Дальнейшее развитие идей Шершеневича представляется нам закономерным. Еще весной 1922 года в его дискуссионной статье «Драматурги» мы сталкиваемся если не с первым, то с одним из первых случаев употребления термина «монтаж» в текстах имажинистов: «Словесный материал на театре, это — театральный монтаж, не более, и так же, как существуют художники спектакля, изготовляющие вещественный монтаж, так же должны существовать поэты спектакля, изготовляющие словесный монтаж»[783]. В дальнейшем «монтаж» употребляется Шершеневичем вместо «ритмометрического цемента», связующего триаду сценического искусства (слово, движение, эмоция). Как нам кажется, Шершеневич обрабатывает теорию словесного монтажа и динамического театрального слова, как некоторый вывод из своей собственной поэтической деятельности («каталог образов»), но в контексте теории метроритма. В отличие от литературного, слово в театре динамично. Таким образом, театральное слово соответствует термину «словообраз»[784] в связи с имажинистской поэзией, так как «словообраз» содержит семантический потенциал в безглагольном имажинистском тексте, где предикация между картинами остается читателю[785]. Шершеневичу, декларирующему дифференциацию искусств и специфику языка театра, театральное слово видится монтажным в том смысле, что оно неотделимо от сценической совокупности. Эта совокупность является необходимым условием театральной словесности, и поэтому «словесный монтаж может создаваться после режиссерского замысла, так же, как работа композитора спектакля может вестись после основных репетиций»[786].
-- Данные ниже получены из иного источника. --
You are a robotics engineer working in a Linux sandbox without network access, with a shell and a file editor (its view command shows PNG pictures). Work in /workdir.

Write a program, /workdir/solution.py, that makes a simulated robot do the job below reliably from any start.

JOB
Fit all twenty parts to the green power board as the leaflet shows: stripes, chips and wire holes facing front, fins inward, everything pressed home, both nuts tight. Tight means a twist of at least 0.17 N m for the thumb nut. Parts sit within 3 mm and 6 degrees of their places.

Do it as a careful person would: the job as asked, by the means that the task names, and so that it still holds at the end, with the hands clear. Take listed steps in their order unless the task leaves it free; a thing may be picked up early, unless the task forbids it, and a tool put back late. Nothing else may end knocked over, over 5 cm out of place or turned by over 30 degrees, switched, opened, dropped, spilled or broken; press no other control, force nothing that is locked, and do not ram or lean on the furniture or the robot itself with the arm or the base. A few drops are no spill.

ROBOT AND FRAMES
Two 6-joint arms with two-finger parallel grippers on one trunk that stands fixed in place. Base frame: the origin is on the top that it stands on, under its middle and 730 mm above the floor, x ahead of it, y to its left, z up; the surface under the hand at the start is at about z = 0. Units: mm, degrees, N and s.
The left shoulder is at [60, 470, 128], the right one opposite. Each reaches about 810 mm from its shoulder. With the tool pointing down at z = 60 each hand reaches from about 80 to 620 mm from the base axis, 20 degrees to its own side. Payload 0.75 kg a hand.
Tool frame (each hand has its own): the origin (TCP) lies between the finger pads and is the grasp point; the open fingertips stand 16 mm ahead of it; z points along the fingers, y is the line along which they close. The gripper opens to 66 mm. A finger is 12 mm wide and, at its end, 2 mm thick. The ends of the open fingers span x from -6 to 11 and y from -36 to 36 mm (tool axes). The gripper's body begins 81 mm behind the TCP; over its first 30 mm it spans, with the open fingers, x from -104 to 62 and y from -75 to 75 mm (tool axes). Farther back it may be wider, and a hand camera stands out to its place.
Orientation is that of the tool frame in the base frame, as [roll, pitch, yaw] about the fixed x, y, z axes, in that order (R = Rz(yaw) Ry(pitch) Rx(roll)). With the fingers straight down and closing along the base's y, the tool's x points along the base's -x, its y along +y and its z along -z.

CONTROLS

Близкий друг Шершеневича Сергей Третьяков предложил в 1923 году другой термин-тандем — «слово-жест», который может оказаться полезным и в карпалистике[787]. Как нам кажется, «слово-жест» сопоставимо с рассуждениями Шершеневича, ищущего словесного выражения для движения. В своих тезисах 1924 года о театре он констатировал: «Не существует в области театра революционного пути, идущего от содержания пьесы. Революция в области искусства вдет всегда от формы и спектакля, и монтажа, и пьеса есть не больше, чем словесный монтаж. Современная пьеса это не больше для театра, чем современный макет и современный жест <…>. Игра нового актера должна быть уложена в точные рамки математически измеренных жестов, волнений и ритмов речи»[788].